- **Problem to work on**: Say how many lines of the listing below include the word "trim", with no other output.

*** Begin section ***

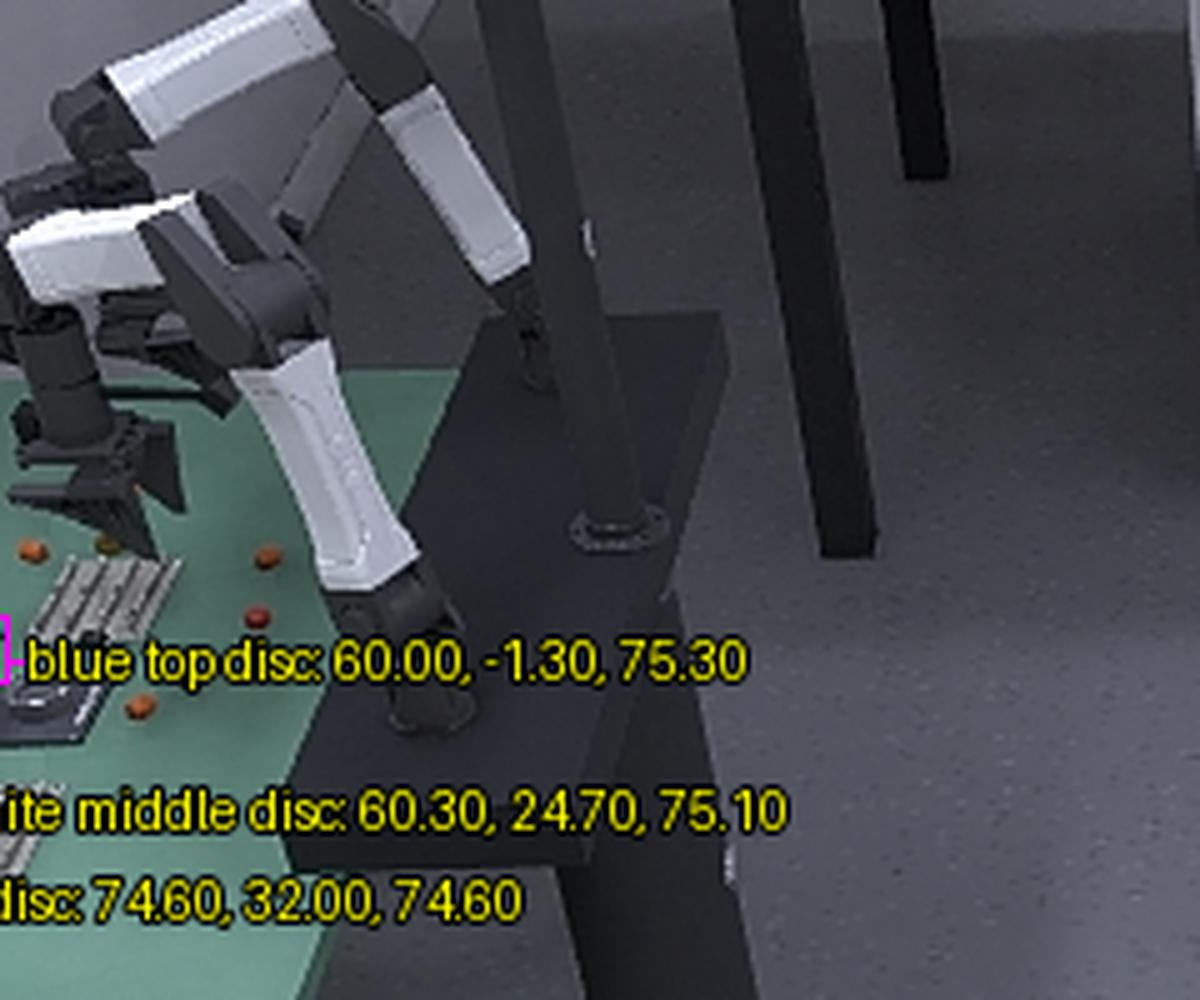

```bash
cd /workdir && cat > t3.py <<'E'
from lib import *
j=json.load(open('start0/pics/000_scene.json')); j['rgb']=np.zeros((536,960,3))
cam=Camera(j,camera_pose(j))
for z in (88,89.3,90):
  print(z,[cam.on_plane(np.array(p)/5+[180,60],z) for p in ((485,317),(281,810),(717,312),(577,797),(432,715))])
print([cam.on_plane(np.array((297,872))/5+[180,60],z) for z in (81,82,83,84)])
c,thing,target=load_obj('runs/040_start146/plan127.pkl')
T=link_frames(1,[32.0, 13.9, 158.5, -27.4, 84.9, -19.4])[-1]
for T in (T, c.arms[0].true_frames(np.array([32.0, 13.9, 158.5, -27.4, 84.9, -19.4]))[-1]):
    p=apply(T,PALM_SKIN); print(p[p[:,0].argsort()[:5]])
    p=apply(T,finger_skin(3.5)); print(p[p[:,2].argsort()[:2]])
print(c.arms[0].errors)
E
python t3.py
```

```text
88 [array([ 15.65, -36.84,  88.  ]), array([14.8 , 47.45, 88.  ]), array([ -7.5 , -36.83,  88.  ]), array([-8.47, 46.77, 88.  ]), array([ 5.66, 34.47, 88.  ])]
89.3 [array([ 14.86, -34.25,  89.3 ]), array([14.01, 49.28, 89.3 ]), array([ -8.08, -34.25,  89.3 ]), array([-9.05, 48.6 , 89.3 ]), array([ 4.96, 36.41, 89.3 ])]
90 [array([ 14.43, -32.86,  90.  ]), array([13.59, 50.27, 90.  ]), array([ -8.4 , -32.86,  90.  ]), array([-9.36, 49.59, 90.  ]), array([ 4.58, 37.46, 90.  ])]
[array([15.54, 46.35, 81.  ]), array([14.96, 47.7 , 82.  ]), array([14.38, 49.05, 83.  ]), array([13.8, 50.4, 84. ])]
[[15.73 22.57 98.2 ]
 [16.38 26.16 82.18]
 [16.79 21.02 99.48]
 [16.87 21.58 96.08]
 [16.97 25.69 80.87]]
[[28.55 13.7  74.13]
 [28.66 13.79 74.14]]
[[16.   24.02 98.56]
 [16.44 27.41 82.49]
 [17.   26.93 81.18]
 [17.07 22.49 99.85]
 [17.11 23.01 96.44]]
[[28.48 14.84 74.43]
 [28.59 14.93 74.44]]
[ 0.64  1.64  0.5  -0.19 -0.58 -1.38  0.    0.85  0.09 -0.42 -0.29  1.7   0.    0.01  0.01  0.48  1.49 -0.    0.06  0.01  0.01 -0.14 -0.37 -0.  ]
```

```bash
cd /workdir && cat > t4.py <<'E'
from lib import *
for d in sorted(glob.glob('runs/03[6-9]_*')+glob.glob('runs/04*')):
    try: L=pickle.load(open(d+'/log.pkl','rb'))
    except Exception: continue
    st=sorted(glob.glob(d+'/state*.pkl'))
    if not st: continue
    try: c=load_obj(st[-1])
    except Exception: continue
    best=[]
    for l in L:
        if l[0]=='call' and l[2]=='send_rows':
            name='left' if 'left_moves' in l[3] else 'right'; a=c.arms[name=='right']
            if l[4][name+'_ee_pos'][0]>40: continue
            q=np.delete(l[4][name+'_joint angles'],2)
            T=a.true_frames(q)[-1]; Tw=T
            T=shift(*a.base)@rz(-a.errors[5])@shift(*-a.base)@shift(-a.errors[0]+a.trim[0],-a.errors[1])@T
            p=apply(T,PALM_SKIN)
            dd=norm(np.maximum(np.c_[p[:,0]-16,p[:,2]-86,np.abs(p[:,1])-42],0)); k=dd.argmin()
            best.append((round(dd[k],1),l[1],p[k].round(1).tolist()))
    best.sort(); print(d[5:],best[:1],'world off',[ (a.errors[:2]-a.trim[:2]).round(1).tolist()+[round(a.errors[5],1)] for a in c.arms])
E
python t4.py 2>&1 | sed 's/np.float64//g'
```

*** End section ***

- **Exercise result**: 2